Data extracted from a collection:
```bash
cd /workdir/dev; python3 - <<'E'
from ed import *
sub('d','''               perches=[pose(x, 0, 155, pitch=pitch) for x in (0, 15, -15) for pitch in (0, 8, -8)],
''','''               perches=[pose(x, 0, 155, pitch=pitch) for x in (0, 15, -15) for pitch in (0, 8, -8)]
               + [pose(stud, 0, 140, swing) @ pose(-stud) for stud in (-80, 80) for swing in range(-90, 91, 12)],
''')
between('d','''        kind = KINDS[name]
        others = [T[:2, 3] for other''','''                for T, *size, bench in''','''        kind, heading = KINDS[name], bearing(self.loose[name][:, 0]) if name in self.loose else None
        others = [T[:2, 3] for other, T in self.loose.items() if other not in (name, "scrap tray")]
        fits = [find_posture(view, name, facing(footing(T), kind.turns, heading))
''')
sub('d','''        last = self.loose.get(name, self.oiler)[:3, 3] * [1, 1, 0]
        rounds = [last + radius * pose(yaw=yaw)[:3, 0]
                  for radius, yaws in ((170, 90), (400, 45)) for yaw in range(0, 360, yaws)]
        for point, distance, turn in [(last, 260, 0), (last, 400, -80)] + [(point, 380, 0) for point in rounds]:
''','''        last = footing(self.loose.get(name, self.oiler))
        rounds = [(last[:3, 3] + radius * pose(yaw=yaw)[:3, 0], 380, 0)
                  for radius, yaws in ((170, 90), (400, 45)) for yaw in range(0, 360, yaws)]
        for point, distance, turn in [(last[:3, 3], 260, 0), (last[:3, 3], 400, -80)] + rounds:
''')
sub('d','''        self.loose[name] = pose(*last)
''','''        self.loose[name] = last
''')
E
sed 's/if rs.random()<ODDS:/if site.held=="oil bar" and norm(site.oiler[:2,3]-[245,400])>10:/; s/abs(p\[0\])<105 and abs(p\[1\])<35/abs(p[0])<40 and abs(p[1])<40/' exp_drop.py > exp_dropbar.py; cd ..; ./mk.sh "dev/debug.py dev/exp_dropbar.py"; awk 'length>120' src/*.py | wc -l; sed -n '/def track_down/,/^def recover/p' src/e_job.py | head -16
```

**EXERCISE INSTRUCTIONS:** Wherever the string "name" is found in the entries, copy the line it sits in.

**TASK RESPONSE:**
between('d','''        kind = KINDS[name]
        others = [T[:2, 3] for other''','''                for T, *size, bench in''','''        kind, heading = KINDS[name], bearing(self.loose[name][:, 0]) if name in self.loose else None
        others = [T[:2, 3] for other, T in self.loose.items() if other not in (name, "scrap tray")]
        fits = [find_posture(view, name, facing(footing(T), kind.turns, heading))
sub('d','''        last = self.loose.get(name, self.oiler)[:3, 3] * [1, 1, 0]
''','''        last = footing(self.loose.get(name, self.oiler))
sub('d','''        self.loose[name] = pose(*last)
''','''        self.loose[name] = last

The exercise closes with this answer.